Aussicht mit Weitblick?

AlpspiX feiert große Eröffnungsparty

Fast 1000 Meter liegen zwischen den Füßen und dem Grund der Höllentalklamm. Zumindest dann, wenn man sich traut, die 13 Meter über das Gitterrost der neuen AlpspiX Aussichtsplatform am Osterfelder Kopf zu gehen. Mit Sicherheit im ersten Moment ein mulmiges Gefühl. Denn durch den Gitterboden hat man einen freien Blick nach unten. Belohnt werden die Mutigen dann aber mit einem spektakulären Blick in die Werdenfelser Alpenwelt.

Startpunkt für die Reise zu Deutschlands spektakulärster Aussichtsplattform ist die Talstation der Alpspitzbergbahn in Garmisch-Partenkirchen. Von hier aus geht es dann mit der Seilbahn zum 2033 Meter hochgelegen Restaurant Alpspitze. Die letzen 100 Meter zur Plattform müssen dann zu Fuß zurück gelegt werden. Alle Wege rund um den Osterfelder Kopf wurden aber zeitglich mit den Bauarbeiten am Alpspix so umgebaut, dass selbst Rollstuhlfahrer oder Familien mit Kinderwagen ohne Probleme zum Aussichtspunkt gelangen.

Wer nach dem Besuch der Plattform noch nicht genug von der Höhe und den Bergen hat, kann sich im Anschluss auf den Weg über den ebenfalls neu ausgebauten Gipfel-Erlebnispfad machen. Auch dieser verspricht spektakuläre "Höhenmomente". Zudem gibt es auf dem 700 Meter langen Weg einiges über die umliegende Bergwelt zu lernen. Anhand von Tafeln können sich die Besucher über Flora, Fauna und die Geologie der Region informieren.
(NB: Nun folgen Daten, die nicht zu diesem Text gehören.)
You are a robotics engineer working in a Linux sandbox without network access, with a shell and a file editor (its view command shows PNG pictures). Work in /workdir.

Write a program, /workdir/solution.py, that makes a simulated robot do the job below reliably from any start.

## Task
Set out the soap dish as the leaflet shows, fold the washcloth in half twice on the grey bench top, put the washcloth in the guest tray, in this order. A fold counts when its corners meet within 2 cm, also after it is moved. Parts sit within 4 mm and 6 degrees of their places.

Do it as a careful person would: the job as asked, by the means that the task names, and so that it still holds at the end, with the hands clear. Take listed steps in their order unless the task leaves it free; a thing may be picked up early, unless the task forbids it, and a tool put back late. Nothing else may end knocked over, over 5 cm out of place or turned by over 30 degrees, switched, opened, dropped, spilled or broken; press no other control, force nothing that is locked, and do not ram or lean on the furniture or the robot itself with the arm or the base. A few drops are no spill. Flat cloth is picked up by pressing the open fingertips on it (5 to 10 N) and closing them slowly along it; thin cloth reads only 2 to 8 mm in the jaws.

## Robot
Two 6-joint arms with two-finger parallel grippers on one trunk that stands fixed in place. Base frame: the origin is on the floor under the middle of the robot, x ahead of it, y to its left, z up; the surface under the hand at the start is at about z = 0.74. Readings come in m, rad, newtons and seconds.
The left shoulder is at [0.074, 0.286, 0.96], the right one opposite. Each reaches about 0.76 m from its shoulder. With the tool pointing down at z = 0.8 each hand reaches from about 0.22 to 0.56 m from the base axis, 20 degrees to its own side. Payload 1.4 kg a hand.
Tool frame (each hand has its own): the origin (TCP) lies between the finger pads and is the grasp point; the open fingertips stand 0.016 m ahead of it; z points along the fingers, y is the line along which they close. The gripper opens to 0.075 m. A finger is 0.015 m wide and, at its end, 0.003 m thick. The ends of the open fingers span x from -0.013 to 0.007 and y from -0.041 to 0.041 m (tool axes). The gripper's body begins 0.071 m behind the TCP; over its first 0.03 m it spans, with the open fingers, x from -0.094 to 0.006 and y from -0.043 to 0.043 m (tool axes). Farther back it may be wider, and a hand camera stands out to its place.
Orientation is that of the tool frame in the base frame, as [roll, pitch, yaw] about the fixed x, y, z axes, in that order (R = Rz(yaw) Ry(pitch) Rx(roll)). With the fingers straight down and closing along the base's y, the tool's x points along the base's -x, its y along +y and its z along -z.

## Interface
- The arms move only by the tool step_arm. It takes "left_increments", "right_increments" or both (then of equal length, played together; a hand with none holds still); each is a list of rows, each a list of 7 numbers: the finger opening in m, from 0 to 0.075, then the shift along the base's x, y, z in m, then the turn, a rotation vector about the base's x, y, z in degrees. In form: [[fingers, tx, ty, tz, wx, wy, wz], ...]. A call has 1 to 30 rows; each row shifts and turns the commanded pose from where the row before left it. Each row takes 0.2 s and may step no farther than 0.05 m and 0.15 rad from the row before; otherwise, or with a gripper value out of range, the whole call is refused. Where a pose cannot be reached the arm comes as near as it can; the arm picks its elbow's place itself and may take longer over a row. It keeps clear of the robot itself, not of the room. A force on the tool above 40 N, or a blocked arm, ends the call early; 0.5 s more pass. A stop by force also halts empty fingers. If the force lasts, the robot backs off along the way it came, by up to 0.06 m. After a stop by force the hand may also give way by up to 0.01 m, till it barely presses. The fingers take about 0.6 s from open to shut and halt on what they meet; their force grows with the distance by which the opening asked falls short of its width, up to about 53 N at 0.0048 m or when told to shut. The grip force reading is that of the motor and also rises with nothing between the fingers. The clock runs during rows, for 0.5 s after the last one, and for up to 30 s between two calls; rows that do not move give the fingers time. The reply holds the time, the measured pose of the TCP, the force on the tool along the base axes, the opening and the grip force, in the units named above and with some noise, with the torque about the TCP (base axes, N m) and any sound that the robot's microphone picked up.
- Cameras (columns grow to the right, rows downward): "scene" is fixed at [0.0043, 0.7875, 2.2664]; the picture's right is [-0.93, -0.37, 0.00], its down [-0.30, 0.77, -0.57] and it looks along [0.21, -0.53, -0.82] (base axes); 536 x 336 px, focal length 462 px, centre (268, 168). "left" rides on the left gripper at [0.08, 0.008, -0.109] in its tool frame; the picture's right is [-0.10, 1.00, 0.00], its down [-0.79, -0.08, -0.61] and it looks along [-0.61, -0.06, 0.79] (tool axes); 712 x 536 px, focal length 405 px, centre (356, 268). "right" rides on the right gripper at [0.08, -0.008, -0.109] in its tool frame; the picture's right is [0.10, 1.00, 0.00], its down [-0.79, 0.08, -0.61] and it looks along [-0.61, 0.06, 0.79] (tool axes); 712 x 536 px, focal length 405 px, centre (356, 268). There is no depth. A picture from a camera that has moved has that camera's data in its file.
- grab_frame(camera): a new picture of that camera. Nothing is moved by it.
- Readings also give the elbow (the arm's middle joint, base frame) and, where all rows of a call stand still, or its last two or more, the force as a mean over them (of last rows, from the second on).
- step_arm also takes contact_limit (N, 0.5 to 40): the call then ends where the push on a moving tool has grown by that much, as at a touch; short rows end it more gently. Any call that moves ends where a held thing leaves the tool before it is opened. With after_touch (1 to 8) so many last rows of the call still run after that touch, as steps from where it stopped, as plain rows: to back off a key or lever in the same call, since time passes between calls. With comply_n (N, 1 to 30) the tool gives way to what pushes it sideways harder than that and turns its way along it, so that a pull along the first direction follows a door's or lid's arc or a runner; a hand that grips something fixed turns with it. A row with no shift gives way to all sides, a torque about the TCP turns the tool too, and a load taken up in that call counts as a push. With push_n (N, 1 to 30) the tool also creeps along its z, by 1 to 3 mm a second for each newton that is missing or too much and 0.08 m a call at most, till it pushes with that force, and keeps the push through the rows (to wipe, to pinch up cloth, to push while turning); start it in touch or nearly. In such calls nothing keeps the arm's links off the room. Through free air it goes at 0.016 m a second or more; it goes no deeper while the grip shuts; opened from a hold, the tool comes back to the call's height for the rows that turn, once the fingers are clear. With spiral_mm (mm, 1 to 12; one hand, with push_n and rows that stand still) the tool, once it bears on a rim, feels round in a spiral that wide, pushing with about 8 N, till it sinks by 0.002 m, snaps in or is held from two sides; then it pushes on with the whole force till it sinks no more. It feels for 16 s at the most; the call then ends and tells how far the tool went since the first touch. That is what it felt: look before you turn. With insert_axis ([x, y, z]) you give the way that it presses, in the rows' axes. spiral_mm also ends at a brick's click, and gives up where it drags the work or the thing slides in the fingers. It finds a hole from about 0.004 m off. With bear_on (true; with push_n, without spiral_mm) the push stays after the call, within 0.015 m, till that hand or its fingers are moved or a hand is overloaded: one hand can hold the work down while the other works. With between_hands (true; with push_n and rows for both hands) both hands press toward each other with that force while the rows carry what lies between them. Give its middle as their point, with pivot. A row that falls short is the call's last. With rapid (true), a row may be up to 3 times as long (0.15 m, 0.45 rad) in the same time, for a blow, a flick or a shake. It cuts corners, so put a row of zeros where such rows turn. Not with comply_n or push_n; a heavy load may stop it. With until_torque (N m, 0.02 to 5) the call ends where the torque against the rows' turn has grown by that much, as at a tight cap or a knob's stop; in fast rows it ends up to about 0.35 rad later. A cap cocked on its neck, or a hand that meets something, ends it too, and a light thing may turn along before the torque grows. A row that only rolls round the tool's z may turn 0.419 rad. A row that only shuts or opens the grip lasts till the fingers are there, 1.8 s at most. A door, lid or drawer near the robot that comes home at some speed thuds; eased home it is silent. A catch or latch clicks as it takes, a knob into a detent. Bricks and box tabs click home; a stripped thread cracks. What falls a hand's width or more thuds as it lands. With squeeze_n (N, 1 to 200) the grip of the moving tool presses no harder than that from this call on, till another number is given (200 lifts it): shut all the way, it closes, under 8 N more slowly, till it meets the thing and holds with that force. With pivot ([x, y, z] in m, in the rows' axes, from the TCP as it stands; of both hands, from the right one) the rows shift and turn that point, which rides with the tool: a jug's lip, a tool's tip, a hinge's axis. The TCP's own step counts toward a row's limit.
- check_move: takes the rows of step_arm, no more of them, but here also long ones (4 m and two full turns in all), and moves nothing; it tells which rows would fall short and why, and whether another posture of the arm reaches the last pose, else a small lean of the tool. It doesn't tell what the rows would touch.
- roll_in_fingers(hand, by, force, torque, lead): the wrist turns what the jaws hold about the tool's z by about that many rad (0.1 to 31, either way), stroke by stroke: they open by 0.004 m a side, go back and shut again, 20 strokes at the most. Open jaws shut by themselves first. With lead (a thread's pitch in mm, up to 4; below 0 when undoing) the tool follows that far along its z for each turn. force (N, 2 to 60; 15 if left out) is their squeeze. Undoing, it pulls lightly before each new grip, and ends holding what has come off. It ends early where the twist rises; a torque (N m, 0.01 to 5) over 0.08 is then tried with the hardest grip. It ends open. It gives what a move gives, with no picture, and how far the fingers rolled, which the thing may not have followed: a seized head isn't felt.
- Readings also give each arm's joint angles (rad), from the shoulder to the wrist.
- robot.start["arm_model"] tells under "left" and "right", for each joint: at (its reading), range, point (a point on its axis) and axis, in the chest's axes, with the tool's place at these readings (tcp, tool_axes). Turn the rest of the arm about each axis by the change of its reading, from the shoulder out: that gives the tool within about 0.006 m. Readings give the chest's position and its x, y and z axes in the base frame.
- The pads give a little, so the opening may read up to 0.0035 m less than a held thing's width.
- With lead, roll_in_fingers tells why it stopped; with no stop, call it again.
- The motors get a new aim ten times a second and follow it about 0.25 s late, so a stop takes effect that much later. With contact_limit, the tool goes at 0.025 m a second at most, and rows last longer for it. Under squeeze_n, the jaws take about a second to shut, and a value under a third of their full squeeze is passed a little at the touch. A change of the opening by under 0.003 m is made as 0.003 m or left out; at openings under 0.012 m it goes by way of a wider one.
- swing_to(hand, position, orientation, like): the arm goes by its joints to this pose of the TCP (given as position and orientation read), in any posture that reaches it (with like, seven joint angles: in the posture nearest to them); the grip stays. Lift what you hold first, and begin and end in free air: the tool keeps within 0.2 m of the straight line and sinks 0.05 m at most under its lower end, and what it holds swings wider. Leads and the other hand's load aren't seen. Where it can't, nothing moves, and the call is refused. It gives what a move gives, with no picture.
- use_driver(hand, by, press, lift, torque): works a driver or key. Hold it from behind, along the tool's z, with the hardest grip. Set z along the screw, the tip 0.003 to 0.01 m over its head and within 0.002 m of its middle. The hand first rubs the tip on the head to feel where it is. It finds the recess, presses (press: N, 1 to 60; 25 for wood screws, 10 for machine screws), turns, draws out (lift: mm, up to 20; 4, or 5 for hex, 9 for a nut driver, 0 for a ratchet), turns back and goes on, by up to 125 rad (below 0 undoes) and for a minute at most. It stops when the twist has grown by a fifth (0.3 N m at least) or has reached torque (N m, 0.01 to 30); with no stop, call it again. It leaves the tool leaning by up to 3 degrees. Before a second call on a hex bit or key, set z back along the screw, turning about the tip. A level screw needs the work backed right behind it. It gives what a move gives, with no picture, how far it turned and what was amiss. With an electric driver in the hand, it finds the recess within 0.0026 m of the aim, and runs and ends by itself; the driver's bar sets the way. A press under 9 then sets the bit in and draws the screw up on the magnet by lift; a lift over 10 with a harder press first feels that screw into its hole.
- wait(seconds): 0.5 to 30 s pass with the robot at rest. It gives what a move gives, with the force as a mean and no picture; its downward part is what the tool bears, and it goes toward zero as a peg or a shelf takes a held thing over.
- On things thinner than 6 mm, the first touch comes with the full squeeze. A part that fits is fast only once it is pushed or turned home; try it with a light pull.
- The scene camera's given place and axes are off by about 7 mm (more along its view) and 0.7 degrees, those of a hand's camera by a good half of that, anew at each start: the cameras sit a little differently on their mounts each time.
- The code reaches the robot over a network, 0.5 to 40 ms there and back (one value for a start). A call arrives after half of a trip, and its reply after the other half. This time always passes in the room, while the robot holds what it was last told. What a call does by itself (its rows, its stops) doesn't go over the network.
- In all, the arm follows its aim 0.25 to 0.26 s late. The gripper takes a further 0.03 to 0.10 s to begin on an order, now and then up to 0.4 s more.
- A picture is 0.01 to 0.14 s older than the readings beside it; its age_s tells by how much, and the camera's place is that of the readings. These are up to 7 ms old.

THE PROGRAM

Auch wenn der Eintritt zur neuen Aussichtsplattform AlpspiX und für dem Gipfel-Erlebnisweg frei ist, einen kleinen Wermutstropfen gibt es trotzdem. Die Berg- und Talfahrt mit der Alpspitzbahn zu den neuen Attraktionen kostet pro Erwachsenen stolze 22 Euro. Für Kinder zwischen 6 und einschließlich 18 Jahren kostet die Fahrt in Begleitung eines Elternteils dann allerdings nur noch 3 Euro. Wem das zu teuer ist und sich zudem noch ein Bisschen sportlich betätigen möchte, kann den Aufstieg über die 1300 Höhenmeter von der Talstation der Alpspitzbahn bis auf den Osterfelder Kopf natürlich auch zu Fuß angehen. Abhängig von der gewählten Route dauert dieser zwischen drei und fünf Stunden.